Earlier on Wednesday April 16, the Supreme Court in the United Kingdom made a decision on the legal definition of a woman, ruling that it is based on biological sex.
This comes after Donald Trump also signed an executive order in the US recognizing male and female as the only two sexes.
What the ruling says in short
The Supreme Court ruling, which came on Wednesday April 16, ruled that transgender women with gender recognition certificates can be excluded from same-sex facilities if “proportionate,” the CNN reports.
FWS first brought the case to the Supreme Court
Campaign group For Women Scotland (FWS) brought a challenge to the UK Supreme Court in 2018, arguing that women’s rights spoken about in the Equality Act should be reserved to those who were assigned female at birth.

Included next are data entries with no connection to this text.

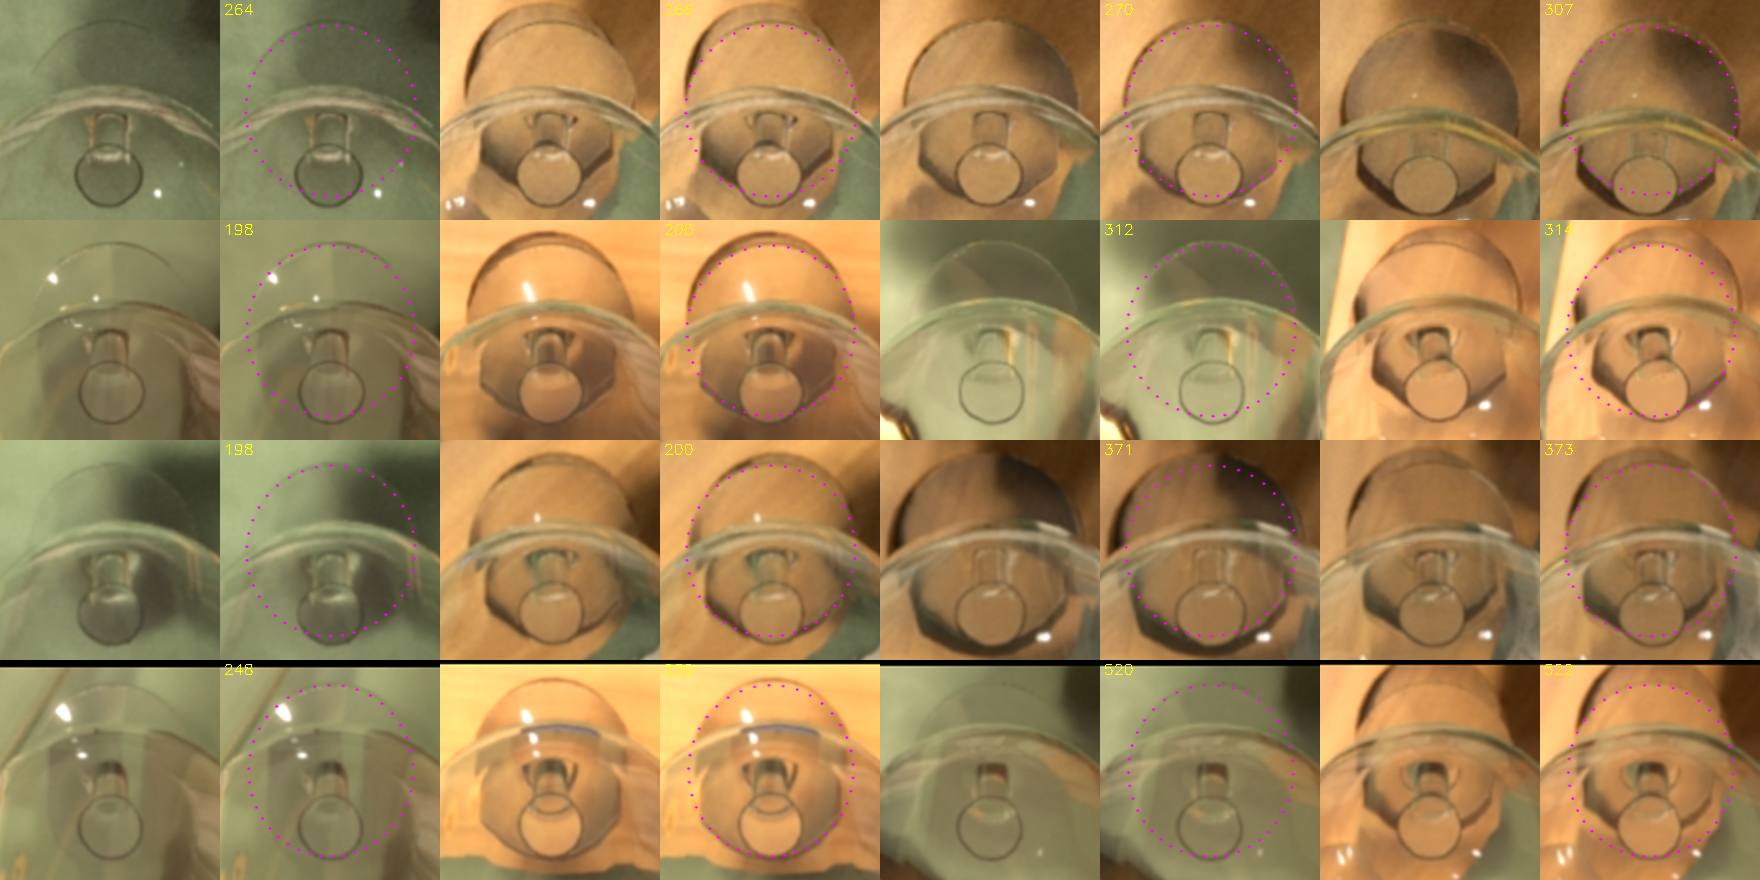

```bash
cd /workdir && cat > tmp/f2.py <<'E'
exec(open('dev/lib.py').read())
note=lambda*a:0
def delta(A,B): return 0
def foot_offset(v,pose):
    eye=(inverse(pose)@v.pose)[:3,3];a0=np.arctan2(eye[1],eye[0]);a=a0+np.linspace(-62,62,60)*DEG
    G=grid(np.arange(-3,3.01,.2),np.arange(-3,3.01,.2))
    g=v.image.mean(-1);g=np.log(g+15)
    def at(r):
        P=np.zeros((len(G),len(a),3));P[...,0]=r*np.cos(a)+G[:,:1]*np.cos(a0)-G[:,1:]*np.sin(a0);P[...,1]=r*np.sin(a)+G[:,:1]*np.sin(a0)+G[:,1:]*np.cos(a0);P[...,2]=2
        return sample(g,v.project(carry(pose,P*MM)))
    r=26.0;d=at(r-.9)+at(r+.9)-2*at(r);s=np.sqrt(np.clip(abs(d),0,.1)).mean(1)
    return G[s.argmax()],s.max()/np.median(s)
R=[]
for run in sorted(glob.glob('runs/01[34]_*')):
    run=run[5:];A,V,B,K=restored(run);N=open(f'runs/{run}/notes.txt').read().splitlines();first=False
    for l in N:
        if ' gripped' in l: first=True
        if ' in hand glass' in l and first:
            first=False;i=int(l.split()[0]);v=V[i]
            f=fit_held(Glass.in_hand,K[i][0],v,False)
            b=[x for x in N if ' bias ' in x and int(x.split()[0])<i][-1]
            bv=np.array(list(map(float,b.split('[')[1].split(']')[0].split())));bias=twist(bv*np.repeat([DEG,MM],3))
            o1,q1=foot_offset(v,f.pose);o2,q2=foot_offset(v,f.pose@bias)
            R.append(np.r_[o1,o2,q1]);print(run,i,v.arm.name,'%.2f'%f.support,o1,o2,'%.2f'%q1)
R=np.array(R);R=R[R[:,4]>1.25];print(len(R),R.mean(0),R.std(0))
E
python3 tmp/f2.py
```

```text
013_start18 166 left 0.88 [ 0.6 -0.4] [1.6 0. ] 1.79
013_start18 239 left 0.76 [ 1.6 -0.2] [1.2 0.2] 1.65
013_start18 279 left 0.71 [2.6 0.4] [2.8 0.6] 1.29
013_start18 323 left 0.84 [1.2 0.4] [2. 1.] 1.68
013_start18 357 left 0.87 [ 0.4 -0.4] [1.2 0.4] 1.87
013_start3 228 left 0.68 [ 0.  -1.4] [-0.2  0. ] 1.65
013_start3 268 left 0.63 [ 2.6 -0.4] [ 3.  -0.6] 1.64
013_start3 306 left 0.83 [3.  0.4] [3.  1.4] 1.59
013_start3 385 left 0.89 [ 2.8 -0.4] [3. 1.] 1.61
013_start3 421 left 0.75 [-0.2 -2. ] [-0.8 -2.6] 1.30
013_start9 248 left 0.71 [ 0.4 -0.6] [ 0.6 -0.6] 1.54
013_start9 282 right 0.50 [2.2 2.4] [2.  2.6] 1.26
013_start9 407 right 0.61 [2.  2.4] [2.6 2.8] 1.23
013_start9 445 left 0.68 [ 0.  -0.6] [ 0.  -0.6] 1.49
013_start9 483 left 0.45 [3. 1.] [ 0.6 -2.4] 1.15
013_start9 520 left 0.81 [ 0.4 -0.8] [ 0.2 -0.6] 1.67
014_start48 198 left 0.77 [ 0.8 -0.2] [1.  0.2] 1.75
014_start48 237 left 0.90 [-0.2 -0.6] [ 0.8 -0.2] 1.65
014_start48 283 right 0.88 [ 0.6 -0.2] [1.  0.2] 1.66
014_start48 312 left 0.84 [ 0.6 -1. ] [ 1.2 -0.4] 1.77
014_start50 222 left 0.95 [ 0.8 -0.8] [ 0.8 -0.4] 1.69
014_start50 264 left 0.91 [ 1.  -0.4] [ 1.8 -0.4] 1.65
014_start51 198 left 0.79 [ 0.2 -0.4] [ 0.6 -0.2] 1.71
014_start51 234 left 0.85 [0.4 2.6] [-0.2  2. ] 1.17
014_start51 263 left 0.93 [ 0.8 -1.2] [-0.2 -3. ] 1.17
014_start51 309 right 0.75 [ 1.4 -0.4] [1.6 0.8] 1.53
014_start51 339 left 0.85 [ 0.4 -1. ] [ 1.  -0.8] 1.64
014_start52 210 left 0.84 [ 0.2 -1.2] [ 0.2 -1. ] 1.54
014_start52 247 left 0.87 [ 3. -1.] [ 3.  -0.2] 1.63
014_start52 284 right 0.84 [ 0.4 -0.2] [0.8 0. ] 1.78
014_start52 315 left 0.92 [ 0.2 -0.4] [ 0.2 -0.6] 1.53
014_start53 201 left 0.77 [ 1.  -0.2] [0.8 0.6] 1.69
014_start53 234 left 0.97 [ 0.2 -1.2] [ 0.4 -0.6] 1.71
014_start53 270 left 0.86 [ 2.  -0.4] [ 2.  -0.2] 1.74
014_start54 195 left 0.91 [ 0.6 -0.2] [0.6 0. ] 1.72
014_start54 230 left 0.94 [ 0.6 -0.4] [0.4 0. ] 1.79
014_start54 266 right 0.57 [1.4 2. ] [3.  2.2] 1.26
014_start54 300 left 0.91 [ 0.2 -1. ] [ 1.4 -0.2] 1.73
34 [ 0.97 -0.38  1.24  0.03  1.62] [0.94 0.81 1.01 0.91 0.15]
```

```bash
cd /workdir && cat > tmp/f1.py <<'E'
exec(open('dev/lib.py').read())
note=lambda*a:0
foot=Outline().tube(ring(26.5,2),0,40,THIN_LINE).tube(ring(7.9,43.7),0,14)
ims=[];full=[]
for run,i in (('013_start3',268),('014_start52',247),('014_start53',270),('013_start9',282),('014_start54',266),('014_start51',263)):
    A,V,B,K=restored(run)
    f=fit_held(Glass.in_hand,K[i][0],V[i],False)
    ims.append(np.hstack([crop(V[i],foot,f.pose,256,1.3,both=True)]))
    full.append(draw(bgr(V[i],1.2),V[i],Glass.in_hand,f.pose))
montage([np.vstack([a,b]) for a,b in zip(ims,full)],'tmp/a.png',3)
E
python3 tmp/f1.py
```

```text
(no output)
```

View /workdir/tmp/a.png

They also argued about the definition of a woman
FWS also challenged the court on the definition of a woman and whether someone with a gender recognition certificate (GRC) recognizing their gender as a woman should be treated as such.

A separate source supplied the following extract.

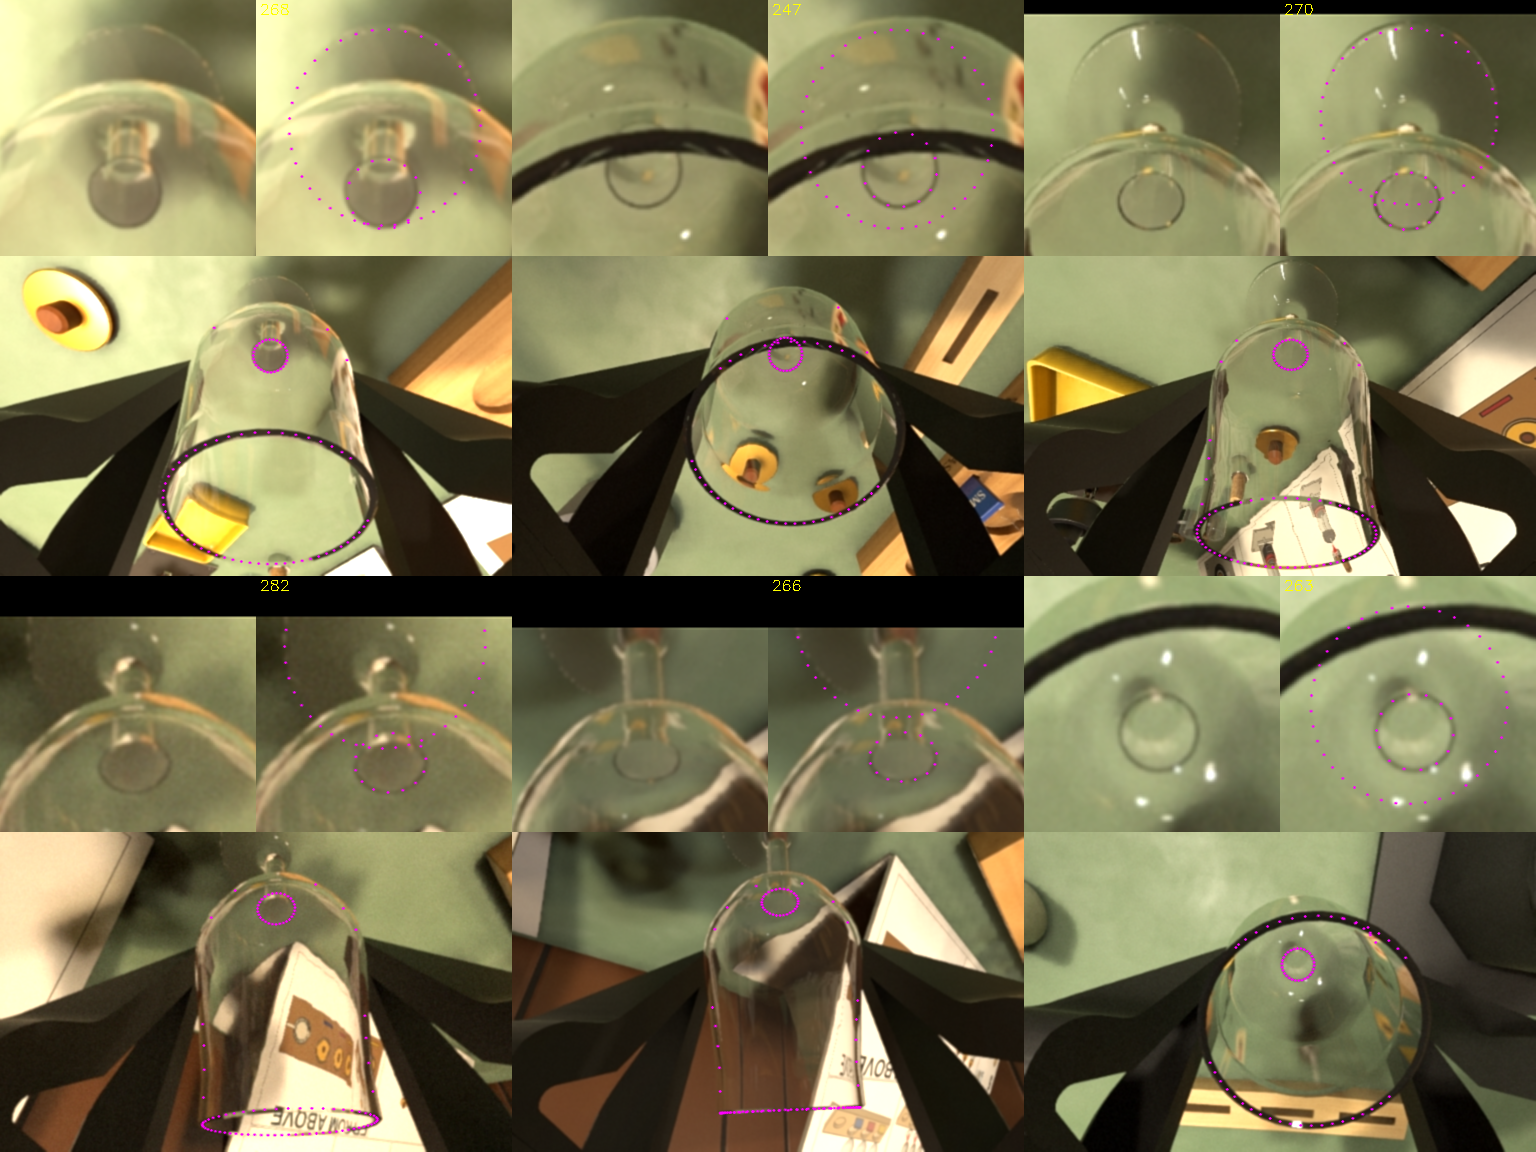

The court has now ruled in favor, saying that the terms ‘woman’ and ‘sex’ in the Equality Act “refer to a biological woman and biological sex.”
They read the ruling in court
Justices Lord Hodge, Lady Rose and Lady Simler said, “If as a matter of law, a service provider is required to provide services previously limited to women also to trans women with a GRC, even if they present as biological men, it is difficult to see how they can then justify refusing to provide those services also to biological men and who also look like biological men.”
The Justices said the terms refer to biological sex
“Read fairly and in context, the provisions relating to single-sex services can only be interpreted by reference to biological sex,” they added.
The ruling, which was delivered by Judge Lord Hodge, continued, “A certificated sex interpretation would cut across the definition of the protected characteristic of sex in an incoherent way.”
The ruling compared the sexes
“References to a ‘woman’ and ‘women’ as a group sharing the protected characteristic of sex would include all females of any age, irrespective of any other protected characteristic, and those trans women, biological men, who have the protected characteristic of gender reassignment and a GRC, and who are therefore female as a matter of law,” it continued.
It also mentioned the recognition of men
The ruling went on, “The same references would necessarily exclude men of any age, but they would also exclude some, biological, women living in the male gender with a GRC, trans men who are legally male.”
This comes after Trump signed an order in the US
This ruling in the UK follows Trump’s recent executive order in the US which decrees male and female as the only two biological sexes.
What Trump’s order states
The executive order states, “Invalidating the true and biological category of ‘woman’ improperly transforms laws and policies designed to protect sex-based opportunities into laws and policies that undermine them, replacing long standing, cherished legal rights and values with an identity-based, inchoate social concept.”
The ruling has resulted in mixed reactions
Like Trump’s executive order on the matter, the ruling in the UK received mixed reactions.
While some campaign groups are calling the recent ruling ‘wonderful’ news, trans rights groups are saying it’s ‘not justice, it’s erasure’.